Pneumonectomy resulting in cardiopulmonary dysfunction and bronchopleural fistula is an important risk factor in lung cancer surgery [17]. In our model, other risk factors were right lower lobectomy—which can result in the presence of a large pleural dead space in the thoracic cavity, where bronchopleural fistulae might develop [18]—and chest wall resections other than resection of the first rib, which may cause postoperative respiratory failure [19].
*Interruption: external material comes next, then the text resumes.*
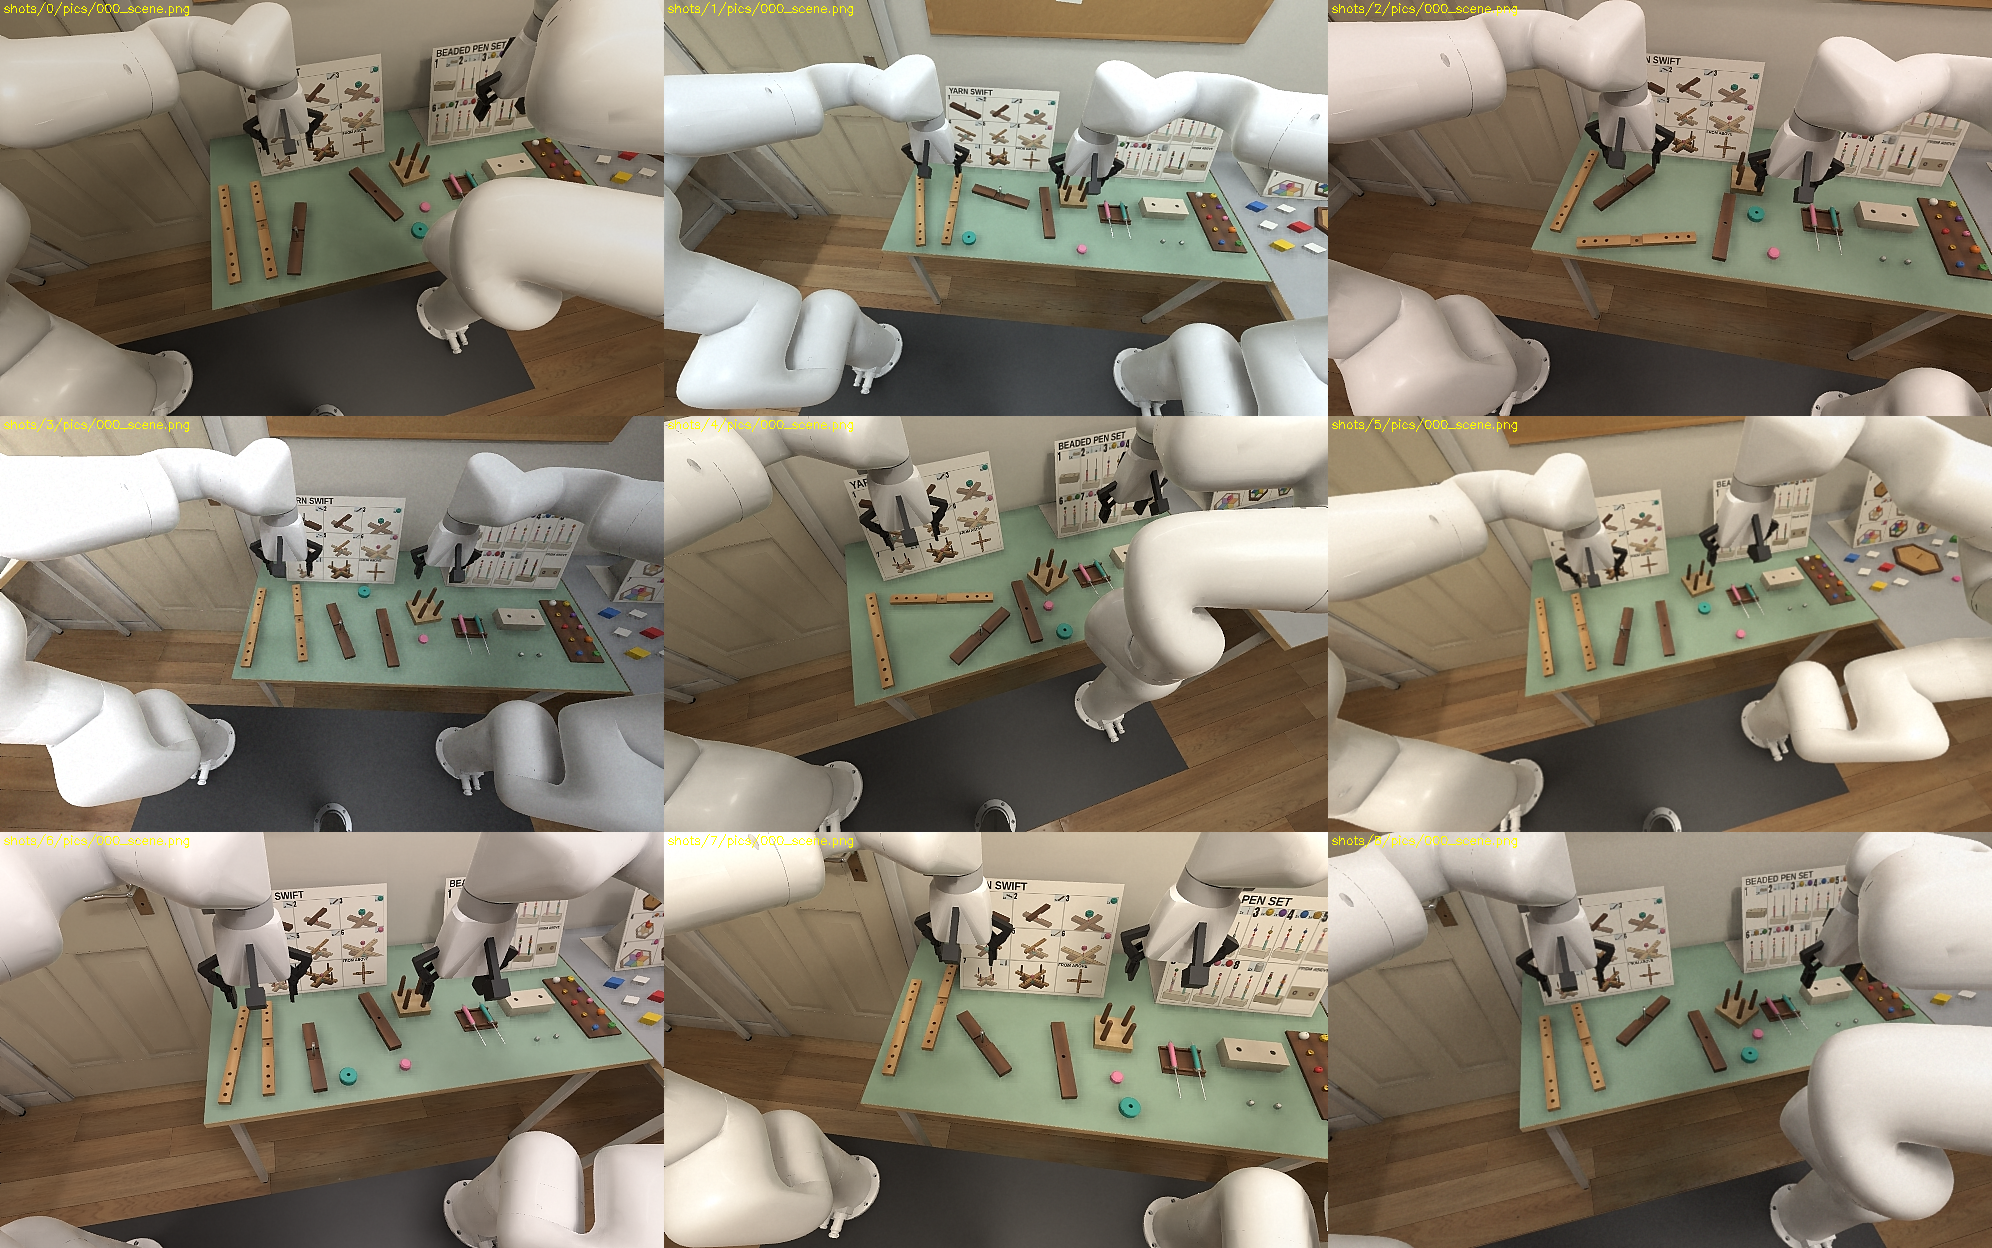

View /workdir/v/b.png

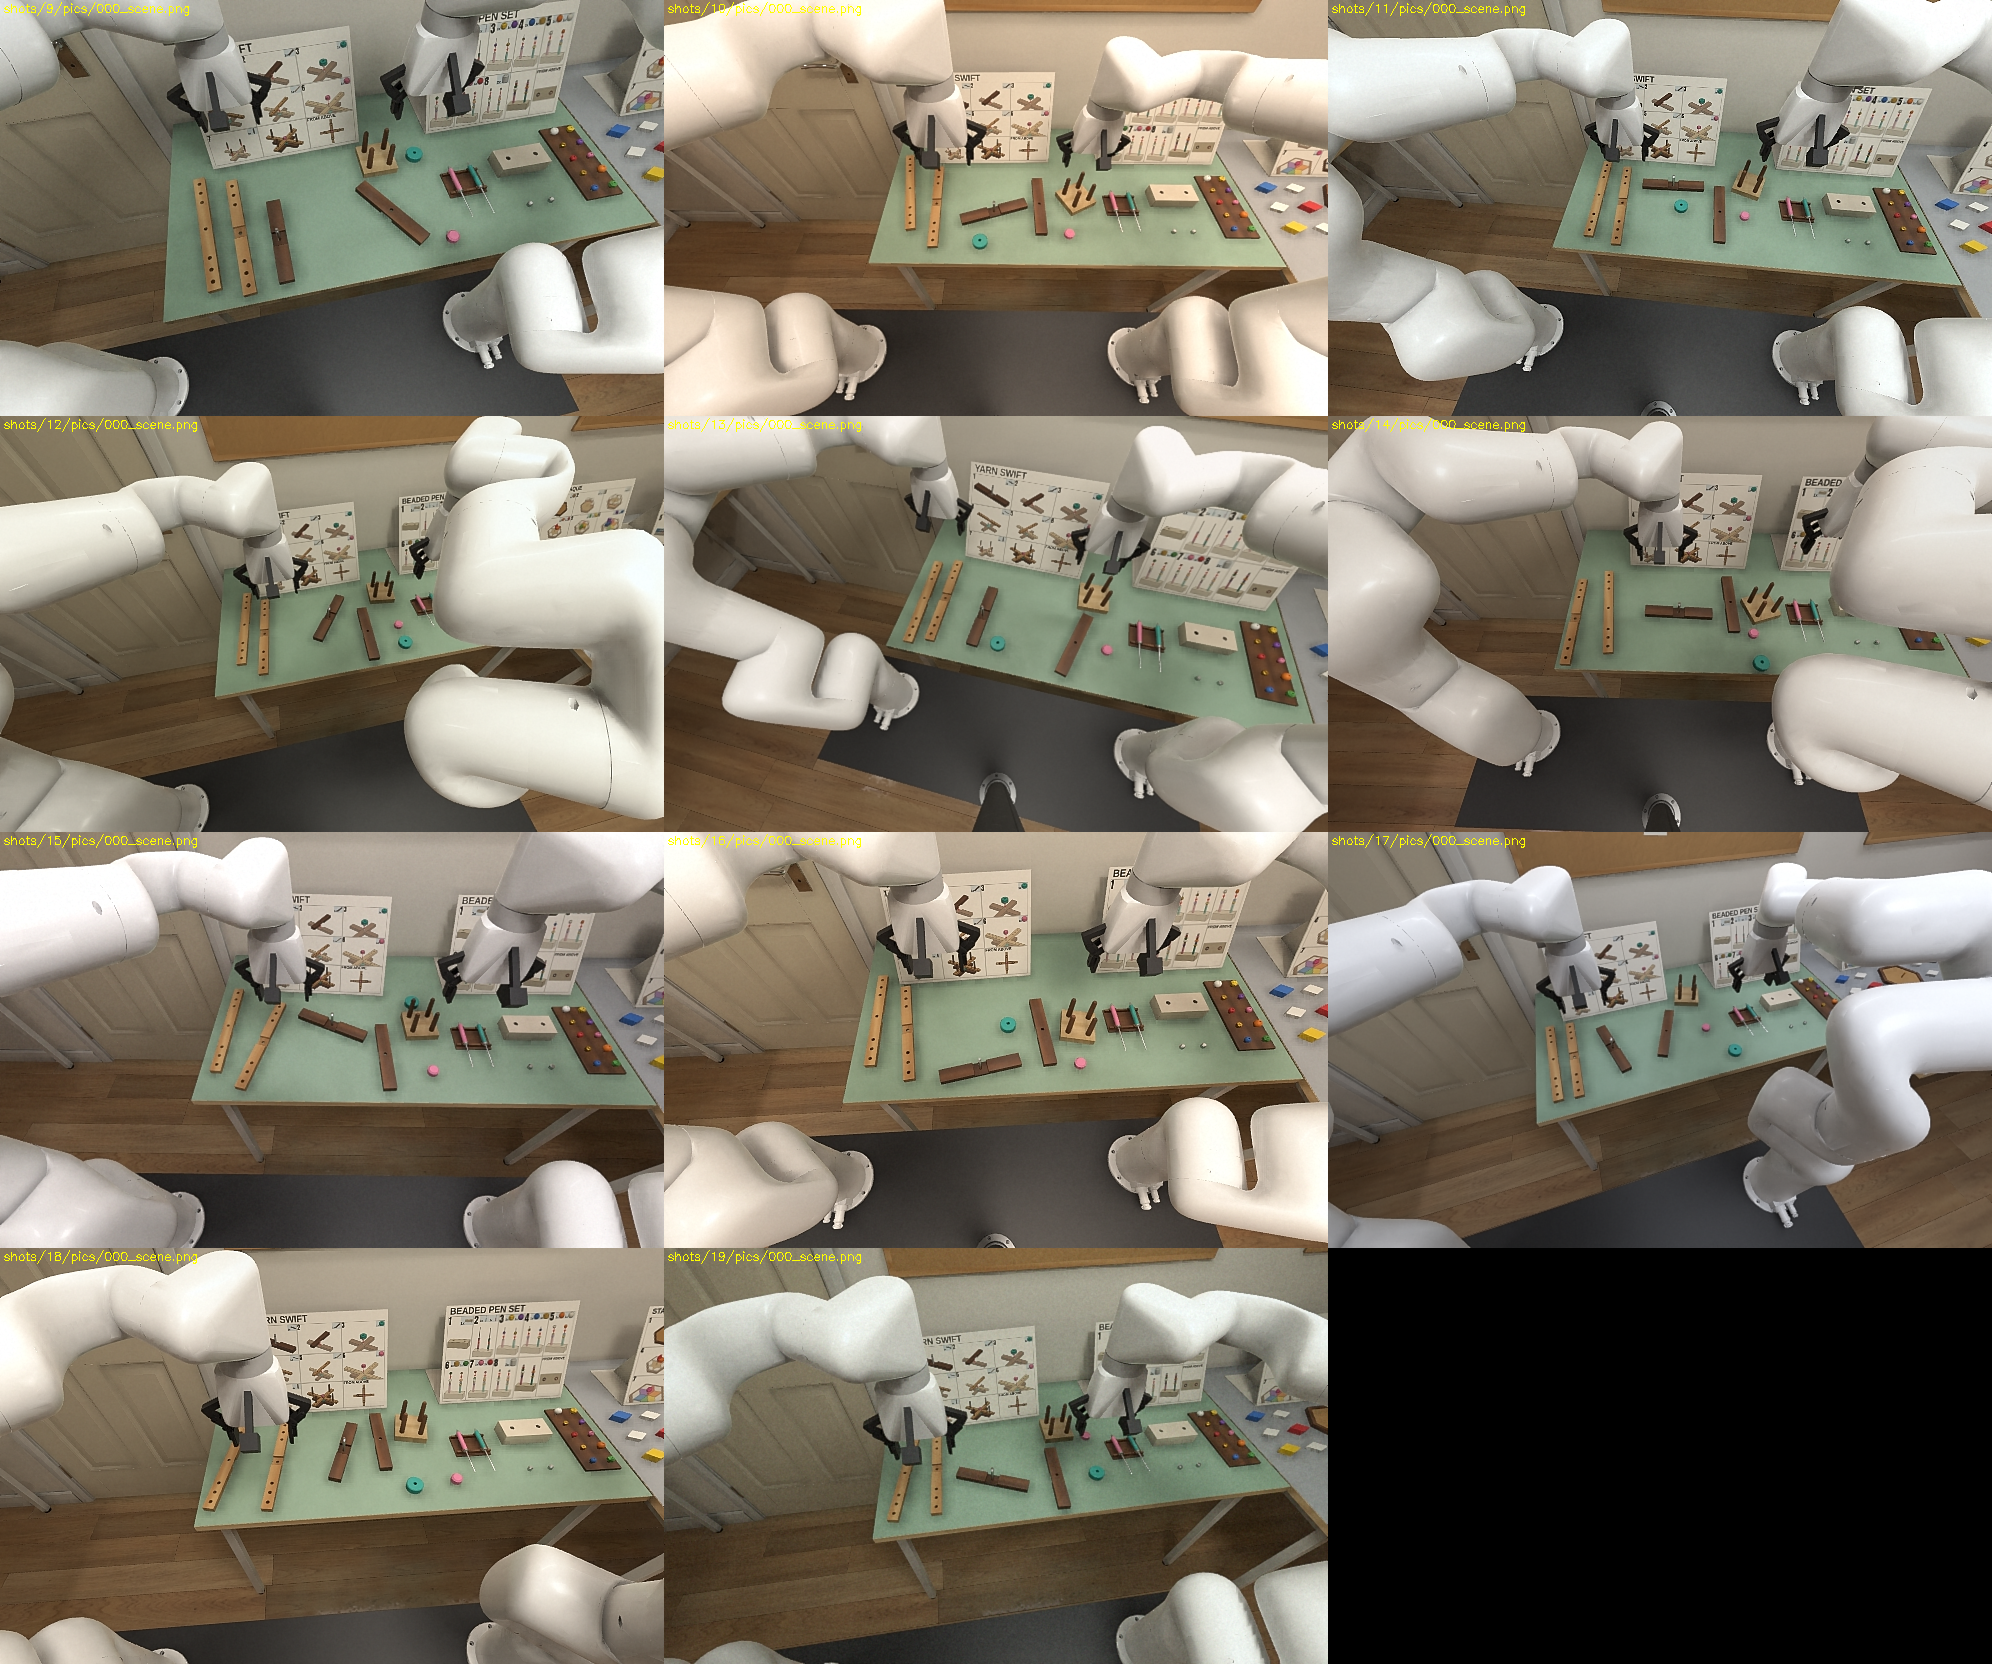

Our analysis showed that risk models based on the NCD 2014 could be validated with the NCD 2015. Validation analysis confirmed the feasibility of the risk model. However, patient demographics, lung cancer oncology and treatment strategy, among other factors, will continue to change as societies age and medical science advances. Furthermore, the 8th edition of the tumour, node and metastasis classification for lung cancer was published by the International Association for the Study of Lung Cancer. If adverse effects resulting in operative mortality and morbidity are changing, the risk models for lung cancer surgery will need to be reviewed, particularly in rapidly changing societies. Our NCD data collection system will continue to enable data managers to respond to changes in data input, as the system is able to annually update risk models for lung cancer surgery.